9:45pm - I haven't taken a self portrait for today. No inspiration whatsoever and for days now, I've felt far too self-conscious about my weight / appearance / EVERYTHING ABOUT ME to think of anything I'd want to take a picture of when it comes to my self. It's not as if I've been creating photographic art so what does it matter if I just take a few minutes to snap off a shot or two and get it over with for the day? I don't want to kill the streak - over a month and counting - and since there are hundreds of days to go to finish off the year, I'd feel silly if I ruined it all because of today - especially when I'm likely to feel this way over and over again and again. Like anything I want to do in life, putting things off until I reach some specific desired level of acceptability is not the way to go about my existence. Did I ever stop to think that maybe it's in the doing of these days daily despite how I feel about myself that, in the long-run, will bring about the changes in myself that I so long for? Since I put it that way, I suppose I could go get that photo out of the way.
9:55pm - There, I did it. 365 Days photo? Check. Steady on? Check.
365 Days (2013): Day 35
10:10pm - Actually kind of pleased with today's photo. It's ironic, right?
Or does that word not mean what I think it means?

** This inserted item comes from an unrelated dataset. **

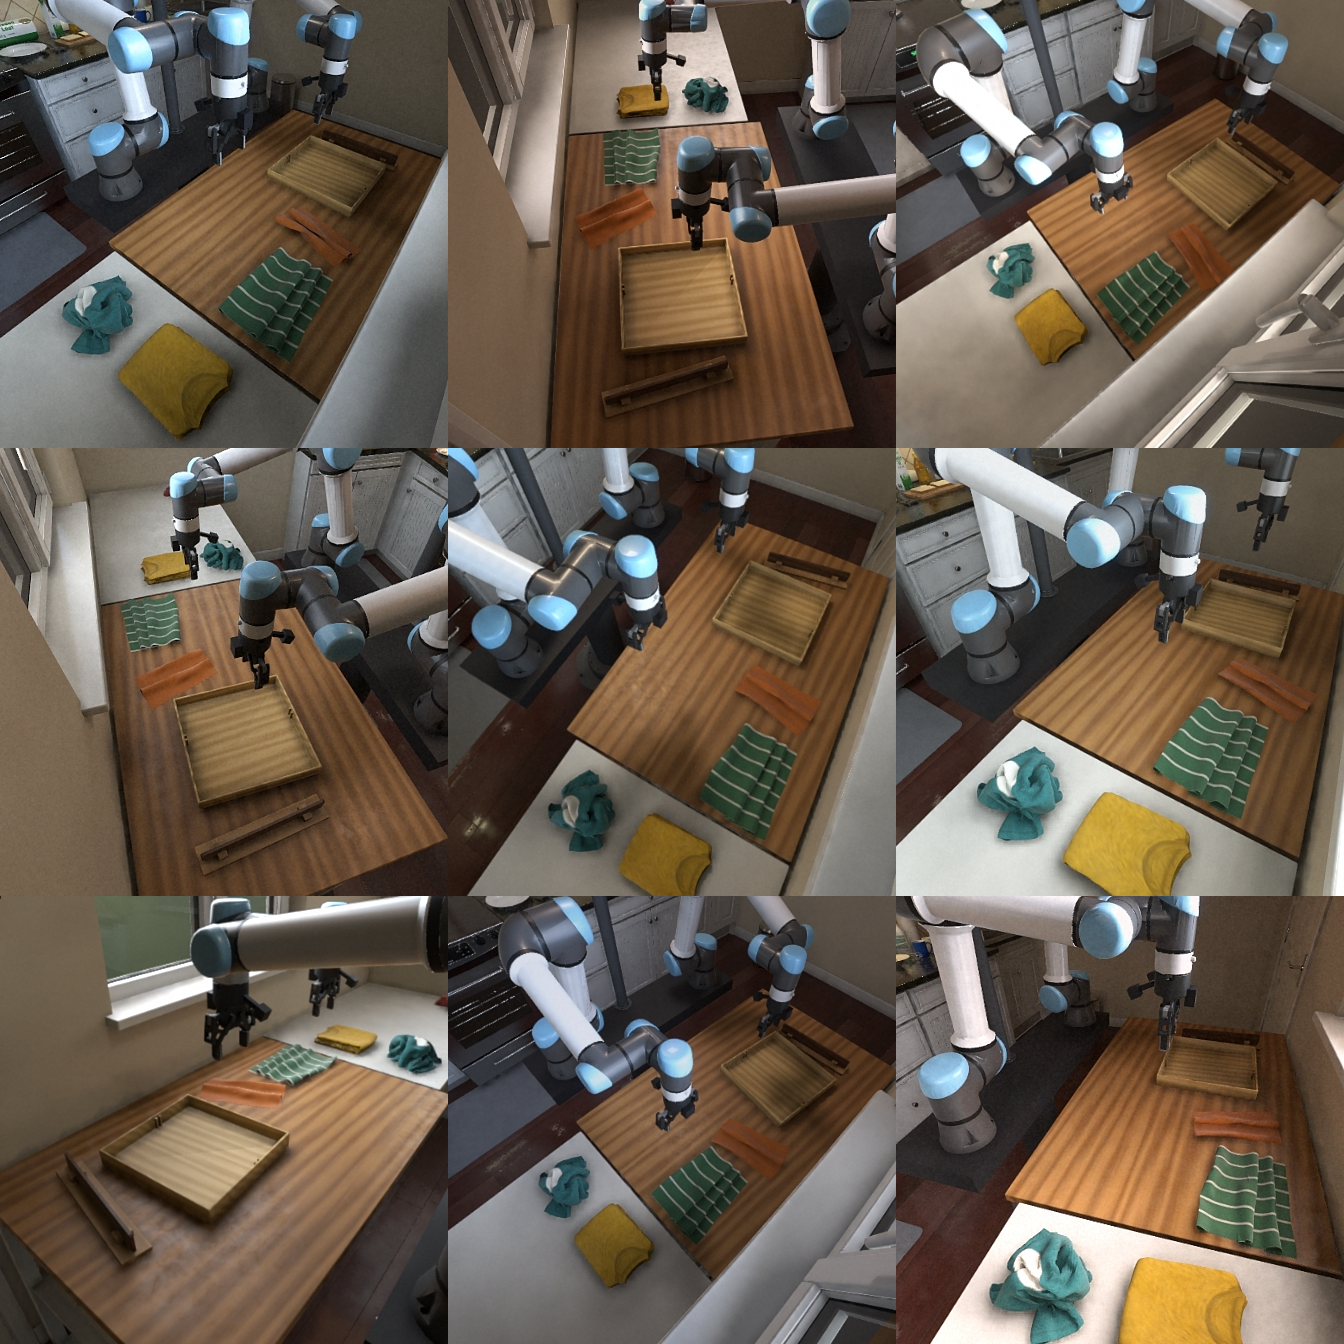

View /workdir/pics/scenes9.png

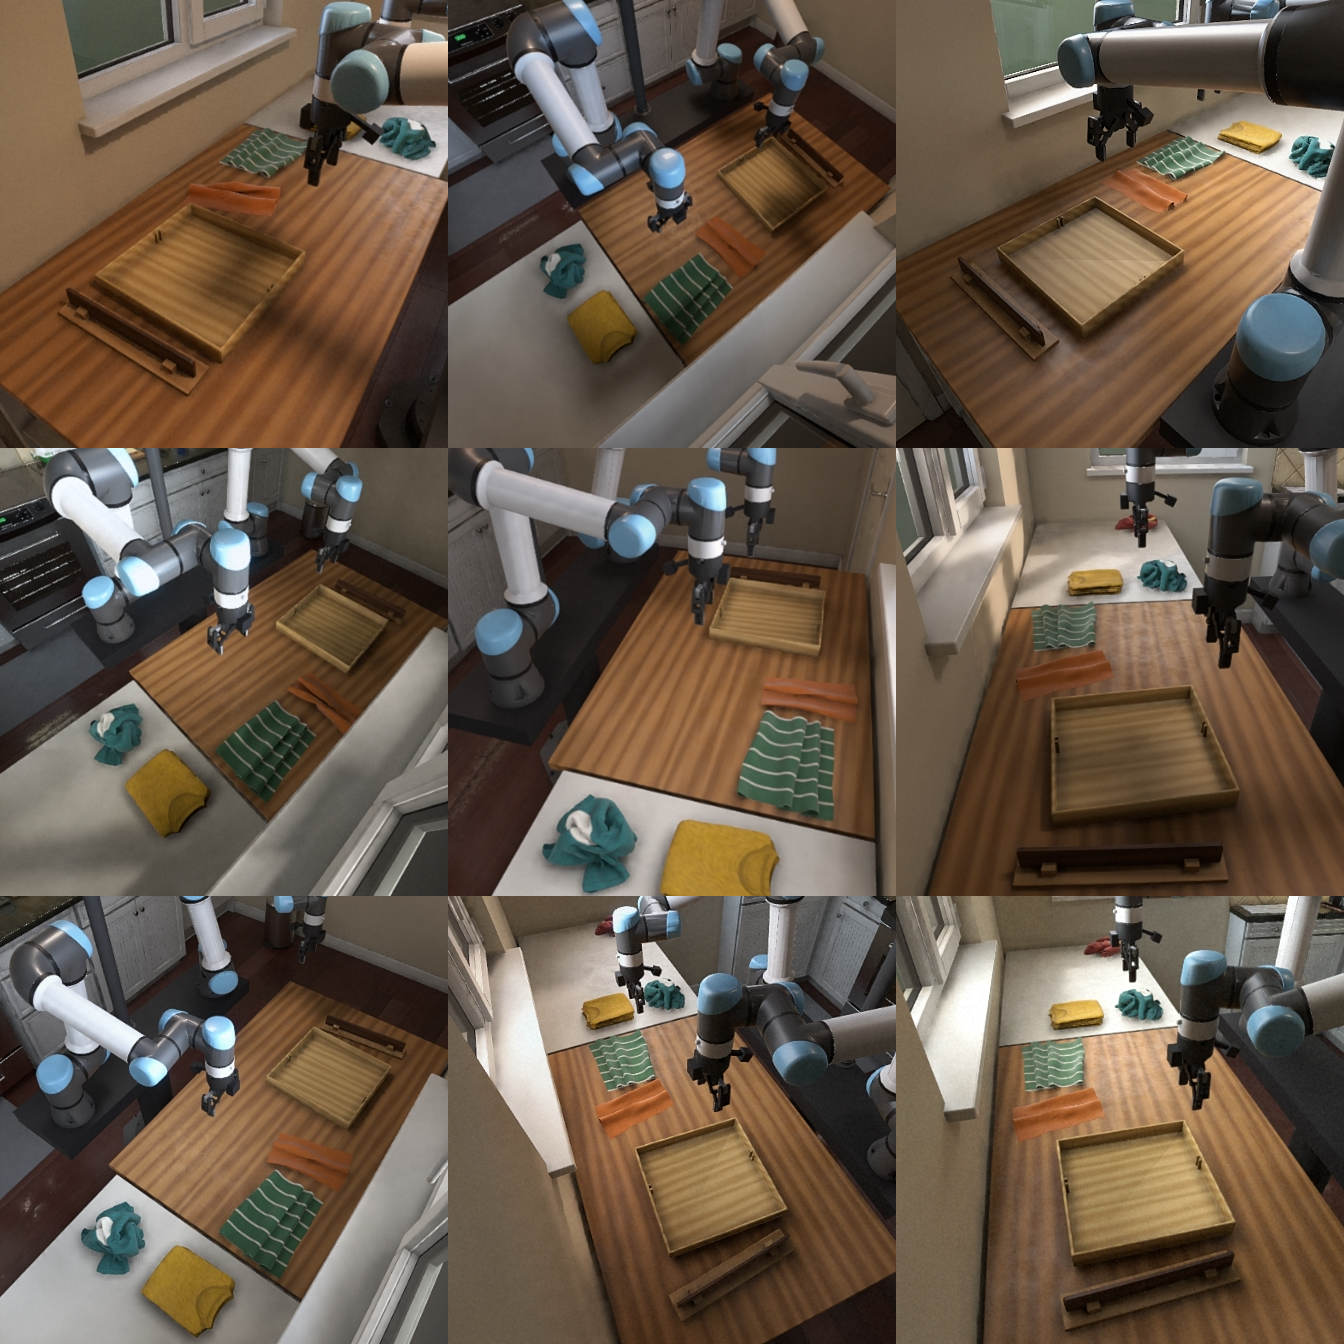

10:17pm - This is another one of those "it's difficult to write" days, too. I should have started earlier in the evening so that I'd have more time to sludge through this mush (that is, my brain) and see if I could write something with the slightest of substance. Alas, it's going to be slow going tonight. I can feel it. I'm gritting my teeth. I'm trying to think of other things I could do. My earache is bothering me all the more because I'm feeling irritated in general. I'm wondering what the ear specialist will make of it next week. If my ear keeps feeling as it does right now, I could end up with another inflammation to possible infection by the time I have my appointment. Will that make their job easier or not? I'd requested to see a specialist before it was bothering me only because I knew I'd been having difficulties in recent years and I'd like to know if I have long-term hearing loss or not. I am guessing that antibiotics will be prescribed and the testing I'd like for hearing will be put on hold - that is, if I am having a problem in less than a week's time. Ugh, writing about health problems. Which one do I pick today? How boring. I definitely need to find other things to do. I'm trying, really, what with this writing challenge and the photo one and I'm even thinking of upgrading some high school credits (next month?) and and and --- ah, I don't want to be complaining about this or that. I'm in the midst of trying very much to turn things up to a more positive frequency. Some people make it look so easy, eh?
10:30pm - When I was typing at the dining room table last night I was listening to my itunes library (as I often do whenever I have my netbook on) and the song 'waste of time' by graydon james & the young novelists caught my ear (the one that's not in aching pulsating pain) and then in a monthly newsletter they put out, that's one of the videos they included via a youtube link! Serendipity? Or a delightful coincidence? I remember how I sang the lyrics to the Lion cat with such sincerity. Because that's what cat people do.
- graydon james & the young novelists
waste of time [Link]
10:44pm - I remember when I used to compose online journal entries around whatever songs were moving me most particularly at the time. Inspired by a song and the lyrics, my own experiences would be written in between stanzas of verse. That is one example of how music can move us, how a song can be taken out of the originator's hand and taken in by the listener, woven into their own life. We often incorporate what moves us into ourselves, don't we? When it comes from something beautiful, it is a work of art we've added to the collection of our memory and to who we are - who we wish we could be.
10:56pm - Today makes four days in a row that I met my 750 words goal.